У Крапивина буквально опустились руки от такой напасти. Он упустил удобное время для выкупа, а теперь — где же ему конкурировать с Додоновым, который бросит и сто тысяч, чтобы только добиться своего? Даже к генералу идти незачем. Старик, конечно, добр, но что он поделает с таким самодуром? Спокойною и уверенною оставалась одна Антонида Васильевна. Она теперь утешала Крапивина.
— Есть же на свете правда? — повторяла девушка. — Страшен сон, да милостив бог…
Крапивин слушал эти несбыточные надежды и на время успокаивался. В самом деле, кто знает, что ждет всех впереди? Положим, это была надежда утопающего, но все-таки нужно же хоть что-нибудь, чтобы тянуть день за днем. Подробностей истории Антониды Васильевны с Додоновым он не пытался узнавать из чувства простой деликатности. Он желал верить ей, хотя и понимал, что прямого ответа на свои чувства сейчас в ней не встретит. Она не любила его, а только уважала.

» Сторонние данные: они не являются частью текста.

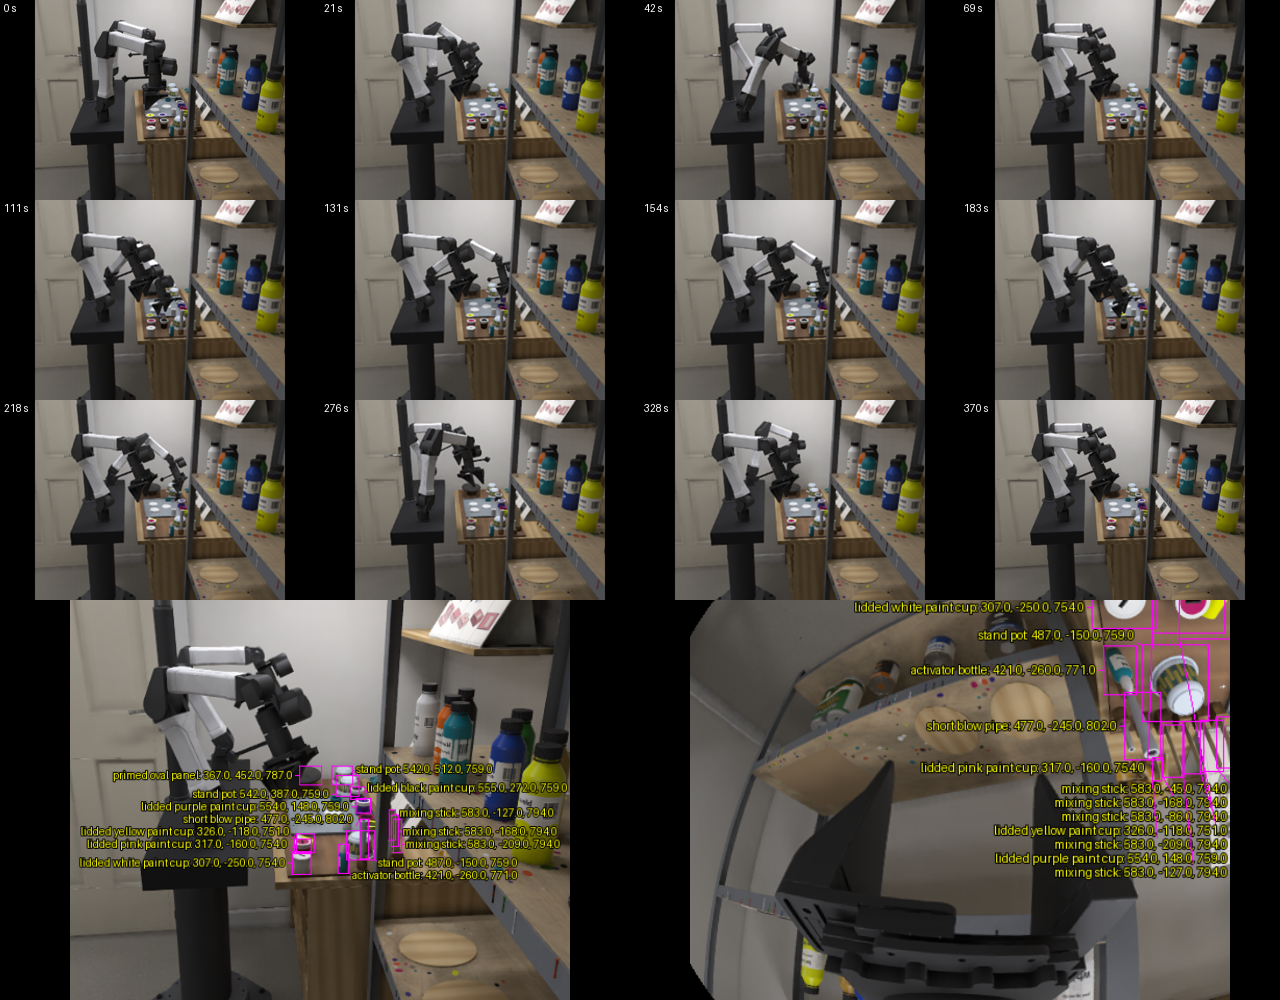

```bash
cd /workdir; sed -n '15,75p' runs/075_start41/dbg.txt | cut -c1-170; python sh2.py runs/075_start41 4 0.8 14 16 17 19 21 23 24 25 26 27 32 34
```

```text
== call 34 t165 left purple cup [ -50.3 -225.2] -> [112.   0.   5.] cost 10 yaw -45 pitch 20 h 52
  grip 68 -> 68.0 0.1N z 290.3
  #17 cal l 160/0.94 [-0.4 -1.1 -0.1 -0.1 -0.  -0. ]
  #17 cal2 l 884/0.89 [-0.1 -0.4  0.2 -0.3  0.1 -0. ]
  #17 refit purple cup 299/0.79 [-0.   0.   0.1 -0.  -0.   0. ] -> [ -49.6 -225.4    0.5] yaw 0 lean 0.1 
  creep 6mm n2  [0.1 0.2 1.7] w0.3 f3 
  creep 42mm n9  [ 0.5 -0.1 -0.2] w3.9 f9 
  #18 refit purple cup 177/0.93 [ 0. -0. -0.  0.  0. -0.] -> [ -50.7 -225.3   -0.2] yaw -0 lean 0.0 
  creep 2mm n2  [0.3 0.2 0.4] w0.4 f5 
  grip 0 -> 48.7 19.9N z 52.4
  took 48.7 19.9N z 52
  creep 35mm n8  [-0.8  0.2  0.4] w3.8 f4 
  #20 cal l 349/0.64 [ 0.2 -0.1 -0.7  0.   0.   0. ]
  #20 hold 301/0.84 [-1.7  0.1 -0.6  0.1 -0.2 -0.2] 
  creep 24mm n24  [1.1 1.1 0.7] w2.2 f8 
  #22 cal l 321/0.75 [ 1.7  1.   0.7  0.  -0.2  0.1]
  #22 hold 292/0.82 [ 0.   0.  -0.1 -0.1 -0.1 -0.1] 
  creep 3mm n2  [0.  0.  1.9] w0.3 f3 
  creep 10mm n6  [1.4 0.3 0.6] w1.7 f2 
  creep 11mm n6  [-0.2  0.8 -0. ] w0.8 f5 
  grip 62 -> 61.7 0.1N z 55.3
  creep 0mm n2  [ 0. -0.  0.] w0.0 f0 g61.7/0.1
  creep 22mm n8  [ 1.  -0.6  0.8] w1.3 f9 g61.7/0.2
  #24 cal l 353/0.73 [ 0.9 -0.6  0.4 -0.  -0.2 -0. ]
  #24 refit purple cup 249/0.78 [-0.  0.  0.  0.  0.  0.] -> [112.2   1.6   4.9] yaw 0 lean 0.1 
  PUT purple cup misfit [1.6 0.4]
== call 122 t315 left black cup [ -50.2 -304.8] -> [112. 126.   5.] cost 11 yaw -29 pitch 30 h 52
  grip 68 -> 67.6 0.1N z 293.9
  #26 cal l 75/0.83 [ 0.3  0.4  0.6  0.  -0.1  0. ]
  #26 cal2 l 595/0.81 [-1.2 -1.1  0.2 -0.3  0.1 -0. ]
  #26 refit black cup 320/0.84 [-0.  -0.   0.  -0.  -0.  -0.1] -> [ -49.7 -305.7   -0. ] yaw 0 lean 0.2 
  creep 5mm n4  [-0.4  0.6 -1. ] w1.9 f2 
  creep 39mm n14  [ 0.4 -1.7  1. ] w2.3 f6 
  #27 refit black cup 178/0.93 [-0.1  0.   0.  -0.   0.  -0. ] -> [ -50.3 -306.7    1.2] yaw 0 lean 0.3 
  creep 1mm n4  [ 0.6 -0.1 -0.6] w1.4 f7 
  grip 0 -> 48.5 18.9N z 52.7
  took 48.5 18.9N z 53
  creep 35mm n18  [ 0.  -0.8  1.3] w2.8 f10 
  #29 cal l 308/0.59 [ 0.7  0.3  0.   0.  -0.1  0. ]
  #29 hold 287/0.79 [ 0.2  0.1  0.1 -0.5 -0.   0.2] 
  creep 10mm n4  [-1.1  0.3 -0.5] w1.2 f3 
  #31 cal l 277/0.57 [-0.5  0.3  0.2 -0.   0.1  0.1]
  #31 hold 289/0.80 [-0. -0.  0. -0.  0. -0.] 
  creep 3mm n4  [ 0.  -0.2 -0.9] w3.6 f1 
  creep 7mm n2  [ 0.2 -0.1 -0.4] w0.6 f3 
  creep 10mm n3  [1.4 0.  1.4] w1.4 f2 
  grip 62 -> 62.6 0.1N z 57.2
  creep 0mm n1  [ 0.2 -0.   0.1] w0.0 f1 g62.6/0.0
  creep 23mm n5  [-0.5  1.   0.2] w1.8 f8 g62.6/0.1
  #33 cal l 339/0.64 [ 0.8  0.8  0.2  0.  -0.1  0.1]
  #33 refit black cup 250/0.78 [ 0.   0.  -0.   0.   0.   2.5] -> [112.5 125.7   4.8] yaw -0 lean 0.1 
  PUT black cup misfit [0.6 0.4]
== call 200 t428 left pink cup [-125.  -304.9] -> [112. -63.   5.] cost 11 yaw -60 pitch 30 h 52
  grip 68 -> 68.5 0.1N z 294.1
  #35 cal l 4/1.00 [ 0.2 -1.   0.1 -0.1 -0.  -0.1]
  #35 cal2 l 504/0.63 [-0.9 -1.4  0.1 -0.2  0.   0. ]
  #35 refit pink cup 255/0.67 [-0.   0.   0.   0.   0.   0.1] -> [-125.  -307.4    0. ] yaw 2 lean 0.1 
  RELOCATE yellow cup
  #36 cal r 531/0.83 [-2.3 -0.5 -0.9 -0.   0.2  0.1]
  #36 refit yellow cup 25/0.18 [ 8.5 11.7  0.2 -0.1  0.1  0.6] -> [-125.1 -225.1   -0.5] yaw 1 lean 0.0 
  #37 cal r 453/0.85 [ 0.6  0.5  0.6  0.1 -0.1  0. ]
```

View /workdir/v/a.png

В Загорье только и было толков, что о Додонове. Стоустая молва разукрасилась такими подробностями, что позавидовала бы сама Шехеразада. Рассказывали, что Крапивин бросился на Додонова с ножом, а Додонов хотел затравить его медведями; что примадонна хотела отравиться, но ее спас Яков Иванович; что сам генерал замешан в этой истории, потому что явился счастливым соперником Додонова, и т. д. Передавали о какой-то крупной размолвке Додонова с генералом, что и подтвердилось очень скоро. Рано утром, во вторник на масленице, через Загорье двигался опять целый ряд обозов. Везли медведей в железных клетках, музыкантов, целый обоз собак, точно тронулась какая-то неприятельская армия. Медвежьи клетки были обшиты войлоком, собак везли в громадных фурах, музыкантов в крытых возках. Девичья была отправлена раньше, и ее провезли ночью. Одной прислуги, считая охоту, музыкантов и девичью, было отправлено больше трехсот человек, так что обоз растянулся на тысячу верст, на станциях не хватало лошадей, и отдельным транспортам приходилось ждать очереди. Все это двигалось опять мимо театральной квартиры, но уже не привлекало внимания.
— Это какой-то сумасшедший, — удивлялся Крапивин. — Неужели нельзя было дождаться весны?
Оказалось, что последнее было невозможно. У Додонова произошло действительно недоразумение с генералом, но не из-за примадонны, а за карточным столом. Собственно говоря, это были такие пустяки, о которых не стоило говорить, но Додонов обиделся и решился сейчас же отправиться со всею ордой в Петербург. Стоило ли дожидаться весны, когда вся разница по транспортированию заключалась в нескольких десятках тысяч рублей? Но эта размолвка Додонова с генералом спасла труппу Крапивина. Очевидно, здесь деятельно работала Пелагея Силантьевна, умевшая настроить Додонова. У ней был прямой расчет избавиться от новой соперницы в лице Антониды Васильевны. Додонов жил вспышками, и только нужно было уметь воспользоваться его настроением.